If you haven't checked it out, Neighbor Search at fundrace.org is worth at least 20 minutes of fun. Among the interesting things I learned:

1. Kurt Elling lives across the street from my girlfriend.

2. Sara Paretsky gave money to Wes Clark, which shows some spunk.

3. Hyde Park, to no one's surprise, is very Democratic.

4. Martha Nussbaum: $1,000 to Howard Dean, then another $500.

5. Marshall Sahlins also gave to Dean.

6. Achy Obejas: Wes Clark.

7. Jerry Reinsdorf appears to have given $2,000 to Carol Mosely Braun in addition to his $2,000 to GWB.

8. Jerry Springer: $2,000 to Dennis Kucinich.

So, anyway, this is one of the best tools invented to judge people since they invented Google. Give it a whirl.

Whet 3:09 PM

3.28.2004

Once you unscramble what is daddy doing

L.A. Story--the first movie in a very long time that I've stopped watching well before the end because it sucked so much. It's really causing me to doubt most of the Steve Martin project. What have we been thinking for the past decade or so? Dirty Rotten Scoundrels (1988) appears to be his last verifiably good movie (besides The Spanish Prisoner, which doesn't count). If you ever work on something for SEVEN YEARS that turns out just to be a lovey-dovey tribute to your wife, don't foist it upon the rest of us.

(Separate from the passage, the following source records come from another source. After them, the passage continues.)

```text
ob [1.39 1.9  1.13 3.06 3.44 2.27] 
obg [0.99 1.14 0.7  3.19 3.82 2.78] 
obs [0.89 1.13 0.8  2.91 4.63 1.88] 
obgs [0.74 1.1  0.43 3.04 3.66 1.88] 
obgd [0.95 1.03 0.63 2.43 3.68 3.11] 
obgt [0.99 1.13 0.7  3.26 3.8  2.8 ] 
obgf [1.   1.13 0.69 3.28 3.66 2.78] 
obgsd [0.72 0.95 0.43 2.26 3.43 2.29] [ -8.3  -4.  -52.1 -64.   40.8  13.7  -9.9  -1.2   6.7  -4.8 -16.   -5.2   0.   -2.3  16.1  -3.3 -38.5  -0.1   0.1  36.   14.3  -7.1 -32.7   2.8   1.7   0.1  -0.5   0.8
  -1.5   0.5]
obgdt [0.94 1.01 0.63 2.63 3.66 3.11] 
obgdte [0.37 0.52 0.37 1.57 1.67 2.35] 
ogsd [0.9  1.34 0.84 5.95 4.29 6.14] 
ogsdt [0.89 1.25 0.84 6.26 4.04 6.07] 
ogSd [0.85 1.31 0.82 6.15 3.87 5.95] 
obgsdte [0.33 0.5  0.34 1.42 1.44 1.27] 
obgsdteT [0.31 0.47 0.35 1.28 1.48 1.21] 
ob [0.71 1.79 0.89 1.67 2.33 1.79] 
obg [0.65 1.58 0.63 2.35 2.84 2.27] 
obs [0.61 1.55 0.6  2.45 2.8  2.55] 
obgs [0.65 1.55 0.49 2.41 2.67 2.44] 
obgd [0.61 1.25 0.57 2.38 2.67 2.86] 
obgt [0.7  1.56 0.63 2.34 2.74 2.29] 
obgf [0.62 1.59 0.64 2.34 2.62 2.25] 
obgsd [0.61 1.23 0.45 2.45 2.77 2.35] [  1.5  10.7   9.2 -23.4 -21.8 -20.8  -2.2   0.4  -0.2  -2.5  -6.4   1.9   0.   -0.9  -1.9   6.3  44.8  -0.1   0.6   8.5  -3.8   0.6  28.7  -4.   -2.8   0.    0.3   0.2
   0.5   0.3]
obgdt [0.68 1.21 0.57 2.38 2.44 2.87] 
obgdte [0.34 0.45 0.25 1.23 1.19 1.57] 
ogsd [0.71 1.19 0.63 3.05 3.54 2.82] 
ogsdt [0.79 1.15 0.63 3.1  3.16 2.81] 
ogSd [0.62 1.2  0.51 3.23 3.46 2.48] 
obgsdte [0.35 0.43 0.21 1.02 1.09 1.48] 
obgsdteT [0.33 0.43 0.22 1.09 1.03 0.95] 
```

Secretary--the creepiest part about this movie is that Maggie Gyllenhal looks a lot like Kirsten Dunst, as if there wasn't enough fucked-up sexual tension running through the movie already. Also, if you were James Spader, would you act really creepy around your friends just because you knew you were really, really good at being a weirdo? Probably. Actually a beautifully structured movie, although the end is about 10 minutes too long. Jeremy Davies: badly underused by an unappreciative society.